Activist Russell Fish wants to know the score at DISD.
Activist Russell Fish wants to know the score at DISD.
Mark Graham

Leveling the field

Education activist Russell Fish might have gotten poured out of court in April when state District Judge Martin Richter ruled that he had no right to force the Dallas Independent School District to disclose 10 years of student scores from the Iowa Test of Basic Skills (ITBS), but he is back with a vengeance and new friends. Leading a coalition of the local chapters of the NAACP and LULAC, Fish now finds himself keeping company with State Attorney General John Cornyn, who is siding with Fish on his open-records request.

The Attorney General's Office intends to file an amicus curiae (friend of the court) brief on behalf of Fish when the case is heard before the U.S. Fifth Circuit Court of Appeals. And Fish is reveling in the extra muscle. "We're going to come at this with both barrels firing," he says.

Fish found it difficult to understand why he was denied access to the test-score database when he first requested it in October 1997 pursuant to the Texas Public Information Act. He found it particularly galling since the district had already turned over the same information to the Dallas Citizens Council and Texas Instruments for their own private research ("Peep Hole Power," November 5).

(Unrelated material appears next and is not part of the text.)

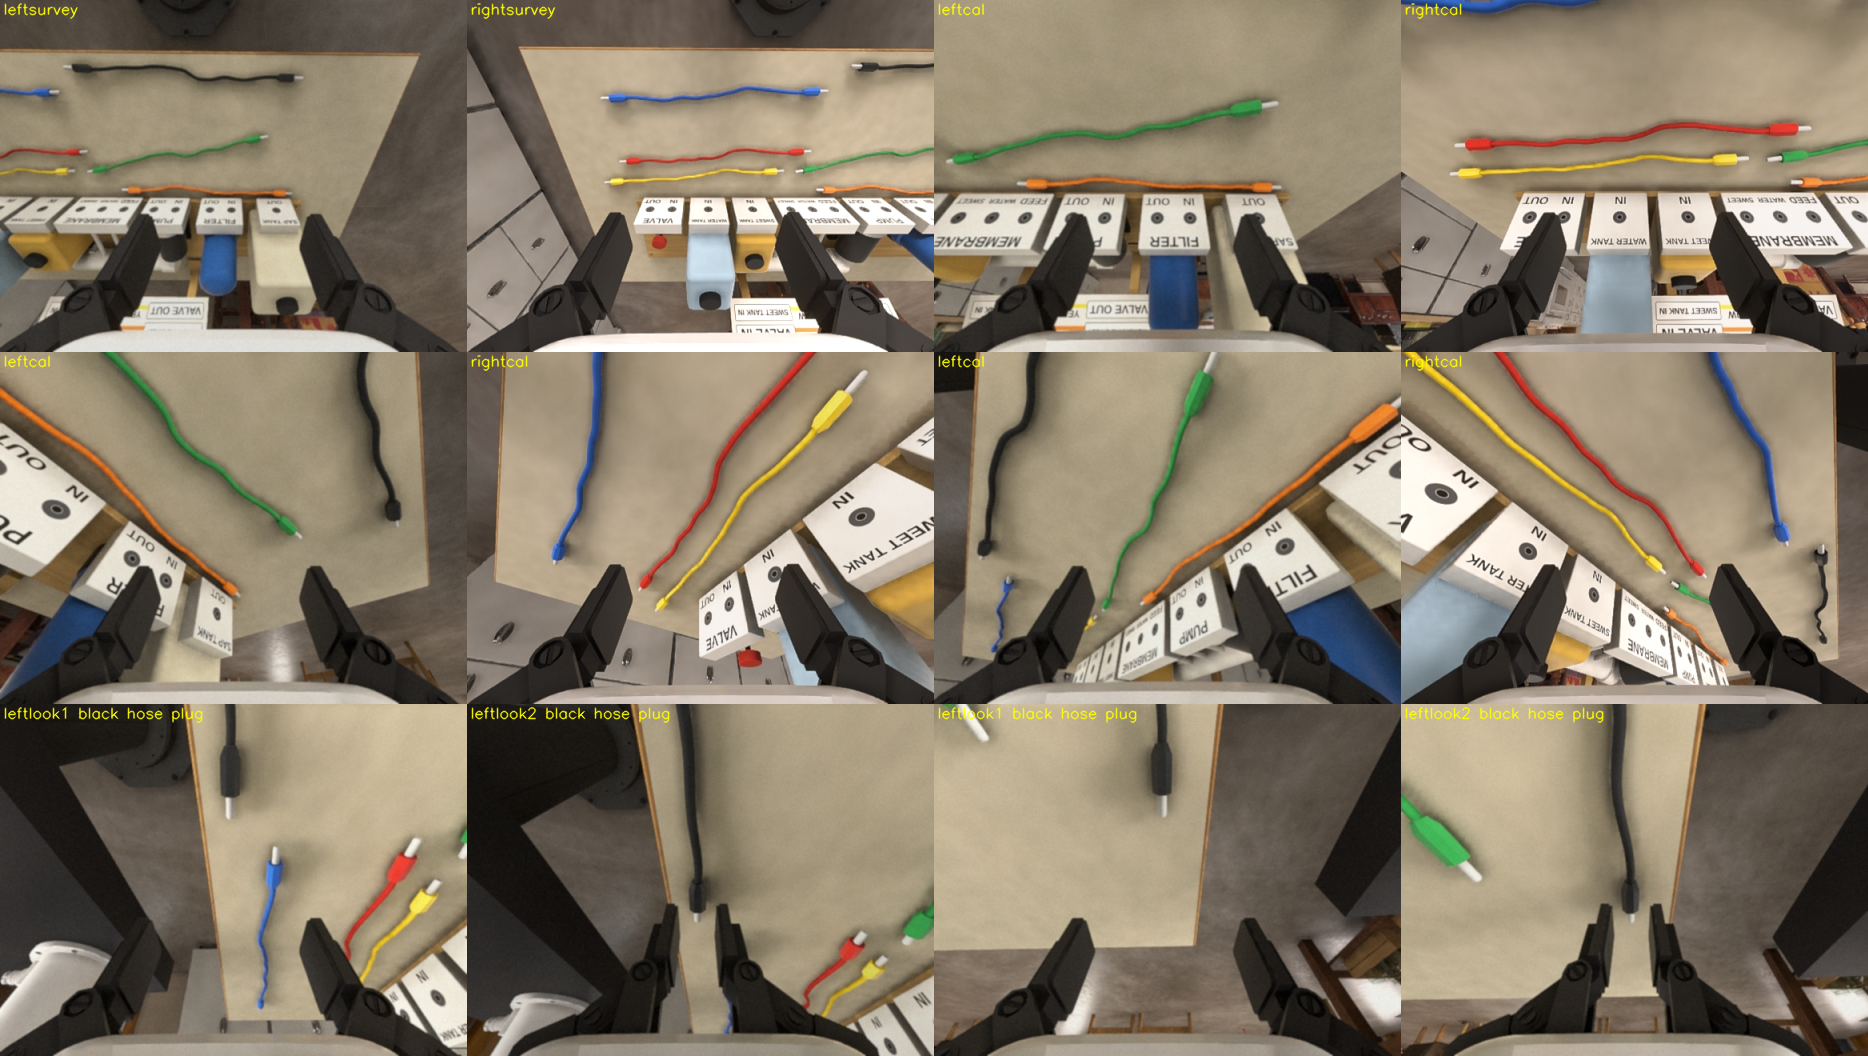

Of course, Fish already had a fiery history with DISD, having published the district's financial records on his Web site: He hopes to do the same thing with these test scores and prove that minority students who perform poorly on ITBS tests do so because they are being taught by the worst teachers -- those who have been purposefully dumped into minority schools by district administrators. However, laying blame on teachers for their failure to educate minority students isn't his ultimate goal, he says; it's retraining teachers and reviewing curriculum. But if that means firing consistently bad teachers in the process, so much the better.

DISD first told Fish he couldn't have the scores, then the district said he could have them for a processing fee of $4,000, claims Fish. Once he threatened to sue, DISD reduced its asking price to $2,040. But Fish believed the school district would stall indefinitely because it was bent on protecting itself and blaming students for their own academic inadequacies. So he formed a coalition with the two minority groups and convinced the nonprofit Texas Justice Foundation to represent them in a lawsuit, which was filed in October.

But on April 19, Judge Richter granted DISD's motion for summary judgment, signing a one-page order that offered little justification for his ruling. Tom Stack, attorney for the Texas Justice Foundation, took issue with the order, believing DISD had contradicted itself in its own motions. At one point, according to Stack, the district denied that the data Fish requested even existed, and then in a subsequent motion, it supplied evidence that DISD's own statistician, Dr. Robert Mendro, had used the data in a school district study.

After the ruling, Stack approached the AG's office about getting involved in the case. He did so based on Cornyn's "assertions that his office was going to take an active role in open records," says Stack. "We thought this could be a prime case for them to show how serious they were about it."

The attorney general, as state's chief enforcer of the act, took Stack up on his challenge. The Dallas Observer has obtained a copy of a three-page letter written on August 10 by Special Assistant Attorney General for Litigation John Greytok and addressed to DISD attorney Eric Moye. Greytok strongly urged DISD to reconsider its stance and release the ITBS scores to Russell Fish. He concluded by saying that after studying the court file, "it is difficult to understand how DISD can deny access to the public records...Mr. Fish's request properly invoked his rights under the Texas Public Information Act."

The letter also stated that Attorney General Cornyn planned to file an amicus brief in the case. A friend of the court brief is submitted when a case involves larger issues than just those presented by the parties -- often issues relating to public policy.

DISD attorney Eric Moye says that he replied to Greytok's letter, but he refused to reveal his response, suggesting that the Observer needed to ask the AG's office what he had said. Heather Brown, a spokesperson for the Attorney General's Office, had no comment about Moye's response, though she did reveal somewhat diplomatically why her boss felt compelled to get involved in the DISD case. "The attorney general is concerned about enforcing the open-records statute and affording the public's right to know."

Fish will also receive further legal support from the nonprofit Freedom of Information Foundation of Texas, which also intends to file an amicus brief. Sally Romano, a volunteer lawyer with the foundation, finds it curious that the attorney general is now willing to participate. "It'll be interesting to see which issue [Cornyn] thinks is the most important," says Romano. "It would be nice to see him address the procedural screw-ups, the way the school district dragged their feet. It's the sort of thing that [DISD] knows is not a big enough deal for the AG to go ballistic about, so they do just enough of it to drive you nuts."

According to attorney Stack, this whole controversy could have been over months ago when he offered the DISD a settlement on behalf of Fish and the coalition. But Stack says that the district was unwilling to move: "They seemed more concerned about teachers than students, more concerned about teachers than parents." Fish is hoping that with a little help from the AG's office and the appellate court, DISD will rearrange its priorities.